In February, Zillow.com said the house on which I owed $511,000 was worth $381,500. A comparable house a block away sold for $260,000. I clearly needed a bailout. I made my last desperate bid for help from the bank, offering to pay the full mortgage at a lower interest rate if only I could keep my home. I also wrote to regulatory agencies and to my elected federal, state and local politicians to ask for ideas. Some responded; most didn’t; none could offer an idea I hadn’t tried.

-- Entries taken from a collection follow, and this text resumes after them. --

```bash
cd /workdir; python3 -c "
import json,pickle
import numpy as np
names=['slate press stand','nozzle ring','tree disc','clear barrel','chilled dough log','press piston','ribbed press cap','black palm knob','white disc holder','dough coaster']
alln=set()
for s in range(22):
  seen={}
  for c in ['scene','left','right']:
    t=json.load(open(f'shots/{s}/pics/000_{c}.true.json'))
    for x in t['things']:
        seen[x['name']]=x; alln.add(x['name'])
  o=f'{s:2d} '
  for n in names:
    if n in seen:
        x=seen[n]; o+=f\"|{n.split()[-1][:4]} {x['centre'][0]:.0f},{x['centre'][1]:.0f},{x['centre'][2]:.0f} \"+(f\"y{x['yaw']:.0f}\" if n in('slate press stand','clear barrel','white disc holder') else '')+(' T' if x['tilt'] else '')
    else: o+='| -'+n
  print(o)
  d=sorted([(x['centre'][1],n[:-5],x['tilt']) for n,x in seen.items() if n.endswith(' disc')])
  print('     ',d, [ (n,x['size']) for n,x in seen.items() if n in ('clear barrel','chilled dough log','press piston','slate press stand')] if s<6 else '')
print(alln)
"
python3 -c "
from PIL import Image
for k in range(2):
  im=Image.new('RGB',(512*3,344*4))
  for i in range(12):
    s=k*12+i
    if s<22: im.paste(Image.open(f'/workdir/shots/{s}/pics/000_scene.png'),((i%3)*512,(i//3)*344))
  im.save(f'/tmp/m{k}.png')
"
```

In April, I consulted a credit counselor; he said that I was doing all the right things and that my credit score was “fabulous.” His only suggestion was the one I’d already rejected: Consider a short sale.
In May, a senior vice president at Wells Fargo Home Mortgage suggested a short sale.
On June 1, 2010, I acknowledged defeat. I declined to make my mortgage payment and two weeks later hired a short-sale expert and listed the house.
That decision brought no relief. Instead, I endured months of daily dunning phone calls from Wells Fargo, which then rejected an offer from a buyer. The bank set a date for a foreclosure sale, then postponed it. Finally, in April, it agreed to an offer of $325,000 for the house. The sale closed less than 48 hours before the bank’s scheduled foreclosure sale.
By that time I’d moved. My rental house is three times as far from work as the old one and about half its size. The new neighborhood is quieter and less friendly, but the air is cleaner. Gardening, once a joy, is a chore I’d rather skip. Once in a while I return to Highland Park, but I cannot drive past my house. I fear the changes I might see.
A couple of months before moving, I applied for a small credit union loan, just to see if I could get one. I could not. My credit, once exemplary, is shot. My lack of financial security is disconcerting, and I expect it will dog me for years.
I can’t find a life’s lesson here; no insight into why this has happened to so many people. The banks could help us, but they don’t.
I will recover, but it’s unlikely I will ever own another house.
By Kathy Gosnell Seiler, Los Angeles Times
Kathy Gosnell Seiler is a copy editor at the Los Angeles Times. ― Ed.